Americans’ concerns abound. Will they get that raise? How are their kids doing in school? Is that ransomware email claiming recorded porn watching real? But one concern tops the rest. What is Securities and Exchange Commission ‘Senior Advisor for Digital Assets and Innovation’ Valerie Szczepanik, aka NPC Valerie, doing for her taxpayer-funded quarter-million dollar salary, benefits, cross-country junkets, and pension? The question on everyone’s mind has now penetrated the SEC’s highest levels via Commissioner Hester Peirce, aka Crypto Mom.
Ms. Szczepanik is a card-carrying member of the ‘Machine’: the credential-and-prestige obsessed cabal of East Coast lawyers and fancy-degreed personages that land each year at name-brand federal agencies to direct the American experiment while disclaiming responsibility for the results. These personages don’t do anything. They exist to build media profiles, attend conferences, banquets, other soirees on the taxpayer dime.
Boredom or dollar signs eventually shunt most to an NGO, nonprofit, white-shoe law firm, lobbying shop, or other influence-peddling post.
No one questions any of this. Since the New Deal, it’s been the price the intellectual class has imposed on the rest of us for the privilege of being Americans. But given the stakes and potential blockchain and digital currencies proffer, some have grown annoyed with SEC Machine protocol. Crowdfund Insider a house organ for Machine securities lawyers recently criticized Chairman Jay Clayton’s leadership, most, of course, in anonymous poltroonery.
As someone more concerned with the U.S. economy than state dinners, Crypto Mom’s criticism is more weighted, and admirably, name adorned.
In describing the SEC’s crypto Rube Goldberg guidance, she aims straight, even at NPC-in-charge, Ms. Szczepanik. She also skewers the Commission’s years-long refusal to approve any Reg A+ token sales. Her plain English comments, lacking hide-the-ball cant surely had SEC staff scrambling for their google translators to decode her message:
The SEC staff recently issued a framework to assist issuers with conducting a Howey analysis of potential token offerings. The document is a thorough 14 pages. It points to features of an offering and actions by an issuer that could signal that the offering is likely a securities offering. If this framework helps issuers understand what the different Howey Factors might look like in an ICO context, it may be valuable. I am concerned, however, that it could raise more questions and concerns than it answers.
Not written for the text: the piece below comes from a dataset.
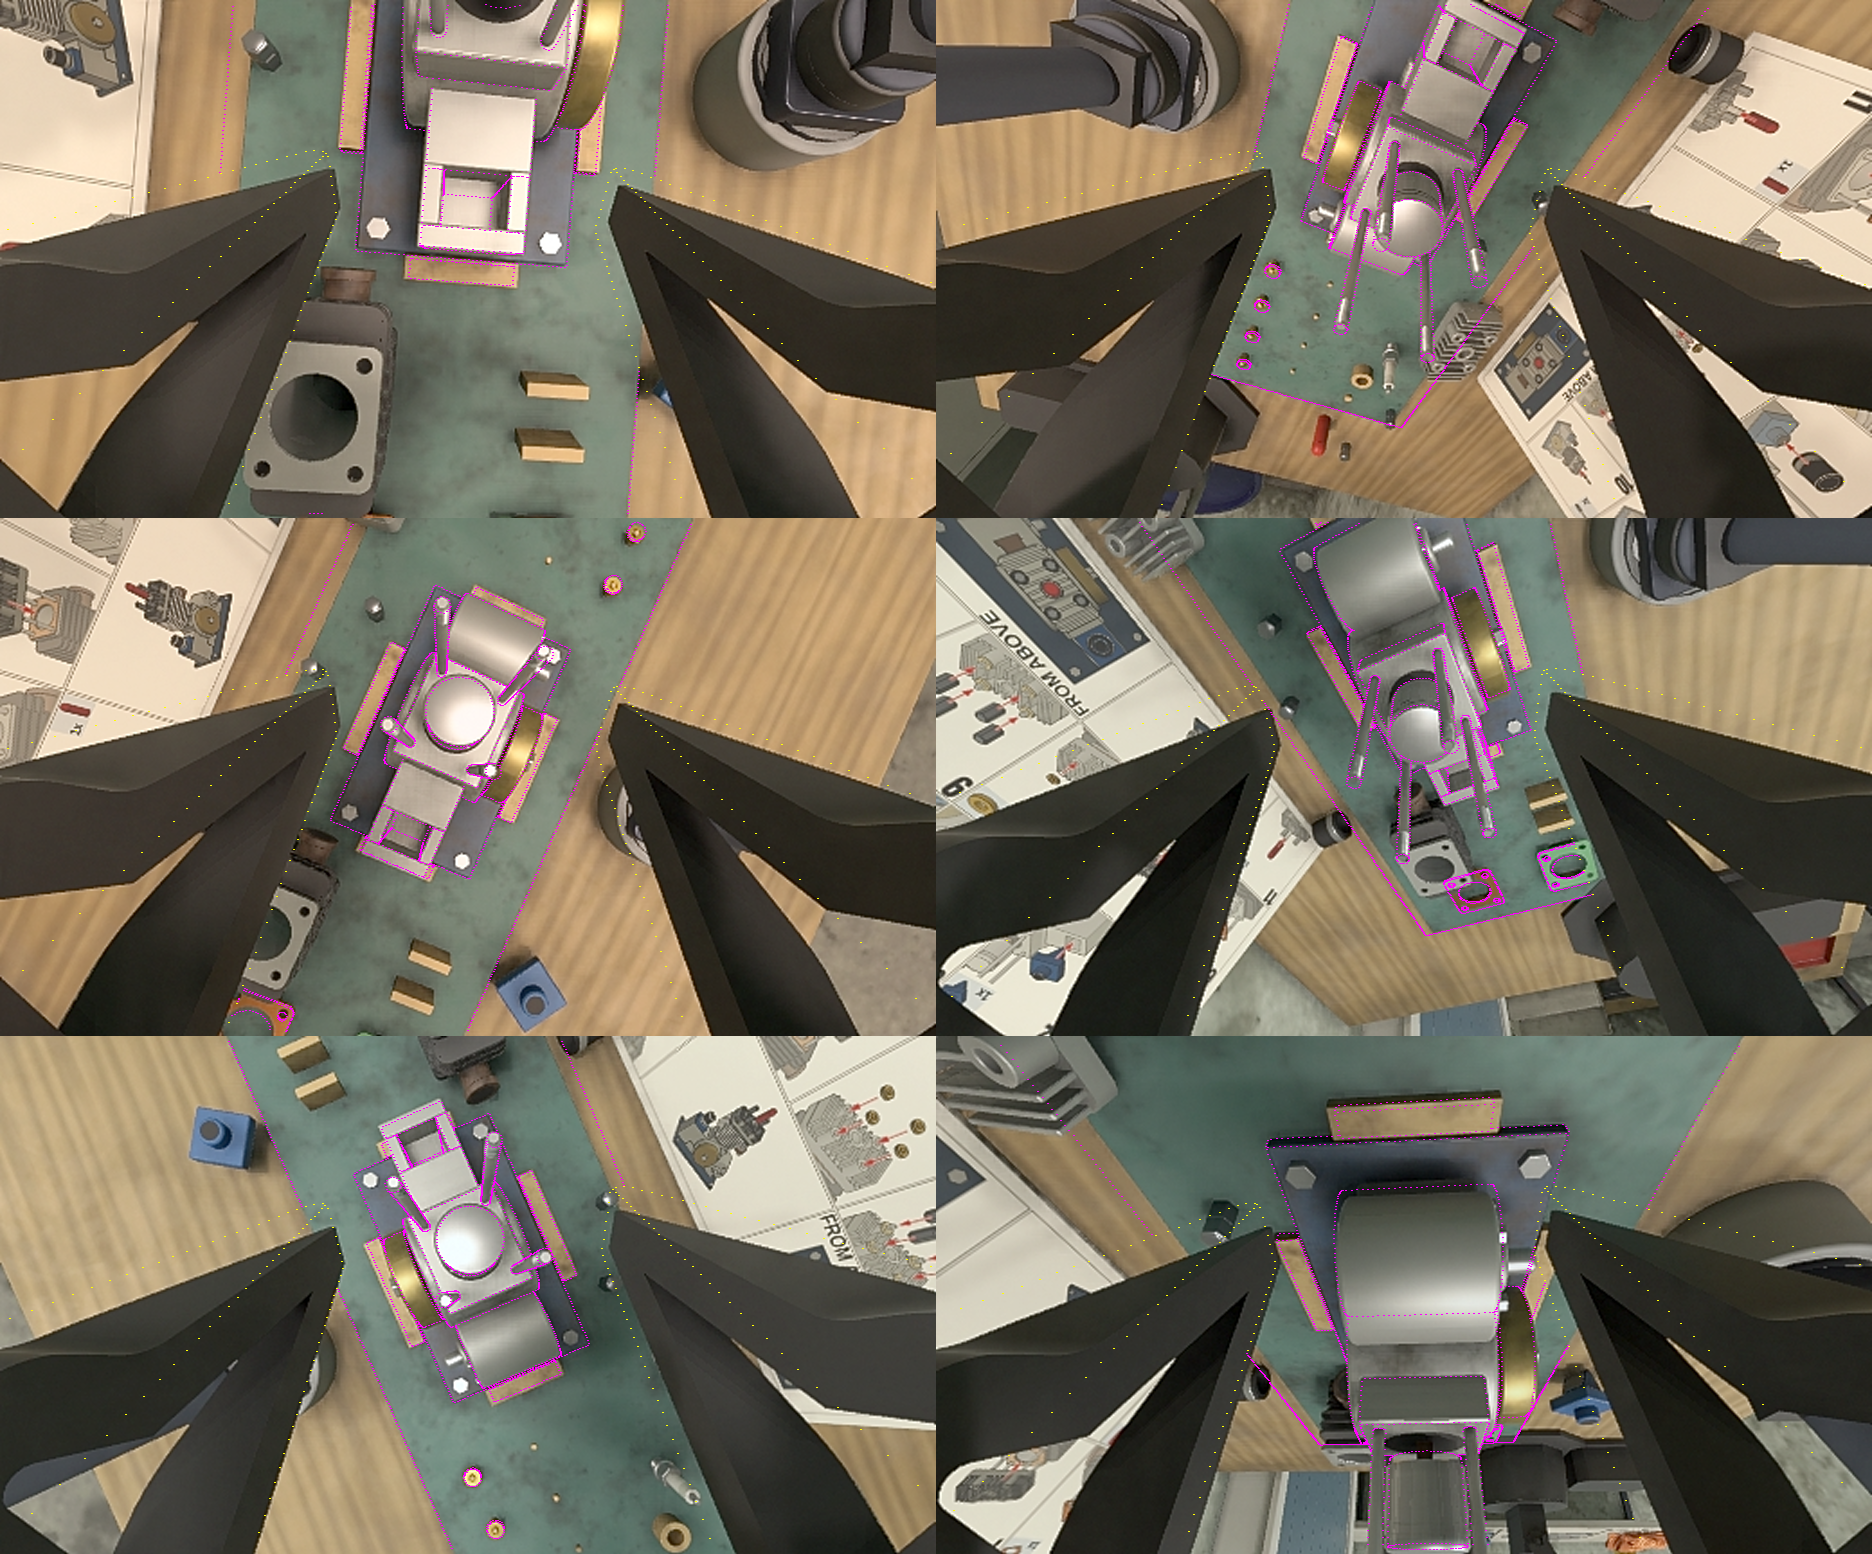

While Howey has four factors to consider, the framework lists 38 separate considerations, many of which include several sub-points. A seasoned securities lawyer might be able to infer which of these considerations will likely be controlling and might therefore be able to provide the appropriate weight to each. Whether the framework gives anything new to the seasoned securities lawyer used to operating in the facts and circumstances world of Howey is an open question. I worry that non-lawyers and lawyers not steeped in securities law and its attendant lore will not know what to make of the guidance.
Pages worth of factors, many of which seemingly apply to all decentralized networks, might contribute to the feeling that navigating the securities laws in this area is perilous business . . .
On the accompanying TurnKey Jet No-Action Letter
This transaction is so clearly not an offer of securities that I worry the staff’s issuance of a digital token no-action letter—the first and so far only such letter—may in fact have the effect of broadening the perceived reach of our securities laws. If these tokens were securities, it would be hard to distinguish them from any medium of stored value. Is a Starbucks card a security? If we are going that far, I can only imagine what name the barista will write on my coffee cup
And yet, the staff’s letter did not stop at merely stating that the token offering would not qualify as a securities offering, but highlighted specific but non-dispositive factors. In other words, the letter effectively imposed conditions on a non-security . . .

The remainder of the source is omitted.